Magnan estimated about 50 percent of hotel developers use a mock-up when planning properties. While some regard the practice as an unnecessary expense, Magnan called that shortsighted.

“You save vastly more dollars on the project because you’ve made the mistake once, and you’ve fixed the problem once,” Magnan said, “and you’re not repeating it 370 times.”

The Tulalip mock-up helped trigger about 65 changes, including:

The removal of a closet, saving $700,000. The original design called for an entryway with two mid-sized closets, one for items such as a safe and an ironing board, the other for clothing. A simplified design has a larger closet that can hold both.

Some alterations of the furniture. For instance, the room’s $150 stool was about two inches higher than the room’s $400 chairs, a potentially uncomfortable pairing the room helped expose.

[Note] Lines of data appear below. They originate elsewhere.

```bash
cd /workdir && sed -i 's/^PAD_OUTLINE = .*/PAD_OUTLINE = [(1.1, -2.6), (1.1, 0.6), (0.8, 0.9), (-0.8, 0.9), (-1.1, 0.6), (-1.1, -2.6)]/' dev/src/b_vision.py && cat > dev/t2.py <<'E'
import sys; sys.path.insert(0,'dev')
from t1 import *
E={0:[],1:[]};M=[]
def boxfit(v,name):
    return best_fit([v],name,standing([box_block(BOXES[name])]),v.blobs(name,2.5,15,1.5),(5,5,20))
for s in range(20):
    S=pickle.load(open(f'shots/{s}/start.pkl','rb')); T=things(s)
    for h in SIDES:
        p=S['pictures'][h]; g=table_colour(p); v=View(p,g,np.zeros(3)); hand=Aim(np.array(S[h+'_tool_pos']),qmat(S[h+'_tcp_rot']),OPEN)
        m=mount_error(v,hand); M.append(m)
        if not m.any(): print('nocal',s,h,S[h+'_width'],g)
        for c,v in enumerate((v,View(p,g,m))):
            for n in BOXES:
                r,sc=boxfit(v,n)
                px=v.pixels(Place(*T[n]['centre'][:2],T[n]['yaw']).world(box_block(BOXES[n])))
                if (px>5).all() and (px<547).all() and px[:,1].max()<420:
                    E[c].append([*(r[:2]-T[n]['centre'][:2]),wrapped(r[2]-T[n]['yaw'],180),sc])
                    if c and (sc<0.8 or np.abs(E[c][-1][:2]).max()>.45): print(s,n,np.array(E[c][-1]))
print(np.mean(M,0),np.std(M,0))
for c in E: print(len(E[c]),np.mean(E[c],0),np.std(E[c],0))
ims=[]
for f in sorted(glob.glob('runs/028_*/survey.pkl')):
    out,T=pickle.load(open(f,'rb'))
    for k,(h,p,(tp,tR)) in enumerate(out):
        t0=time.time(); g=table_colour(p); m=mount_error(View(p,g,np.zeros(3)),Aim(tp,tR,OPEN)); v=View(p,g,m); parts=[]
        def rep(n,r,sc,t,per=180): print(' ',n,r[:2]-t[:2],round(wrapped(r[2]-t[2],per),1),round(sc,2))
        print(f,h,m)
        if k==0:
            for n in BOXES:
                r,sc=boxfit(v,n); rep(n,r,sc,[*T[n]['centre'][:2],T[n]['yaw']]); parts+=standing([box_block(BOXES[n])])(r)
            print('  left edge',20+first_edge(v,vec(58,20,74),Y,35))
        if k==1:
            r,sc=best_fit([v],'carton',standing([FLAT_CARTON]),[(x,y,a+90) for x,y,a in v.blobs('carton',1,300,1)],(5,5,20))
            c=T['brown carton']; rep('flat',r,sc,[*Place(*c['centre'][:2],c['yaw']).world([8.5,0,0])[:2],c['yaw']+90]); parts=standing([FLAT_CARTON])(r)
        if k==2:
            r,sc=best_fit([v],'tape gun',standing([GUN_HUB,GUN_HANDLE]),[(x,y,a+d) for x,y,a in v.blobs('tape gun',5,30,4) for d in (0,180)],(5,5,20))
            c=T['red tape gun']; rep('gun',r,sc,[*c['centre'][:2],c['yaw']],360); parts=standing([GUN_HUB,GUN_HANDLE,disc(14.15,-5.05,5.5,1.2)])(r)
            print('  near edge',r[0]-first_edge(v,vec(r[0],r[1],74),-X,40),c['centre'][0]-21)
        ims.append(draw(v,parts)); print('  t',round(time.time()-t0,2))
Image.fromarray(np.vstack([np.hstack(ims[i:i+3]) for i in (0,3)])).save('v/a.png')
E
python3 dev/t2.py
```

A tweak to the electrical outlets near the room’s desk. Before, the outlets were exposed, sitting above the desk surface. In the finished hotel, they will hide behind the desk, giving the wall a cleaner look.

Moving a light fixture in the bathroom to better illuminate the glass-doored shower, and switching the shower’s grout to a darker color that will hide stains.

Magnan said the hotel might approach a five-star rating, but he didn’t expect it to quite reach that level. “I don’t believe we’ll ever receive five stars or five diamonds,” Magnan said. “We are striving for a four-star, four-diamond … property.”

Travel groups such as AAA assign hotel ratings by reviewing the quality accommodations after a hotel opens. Five stars or diamonds is the highest rating, with four-star facilities also touting themselves as luxury stops.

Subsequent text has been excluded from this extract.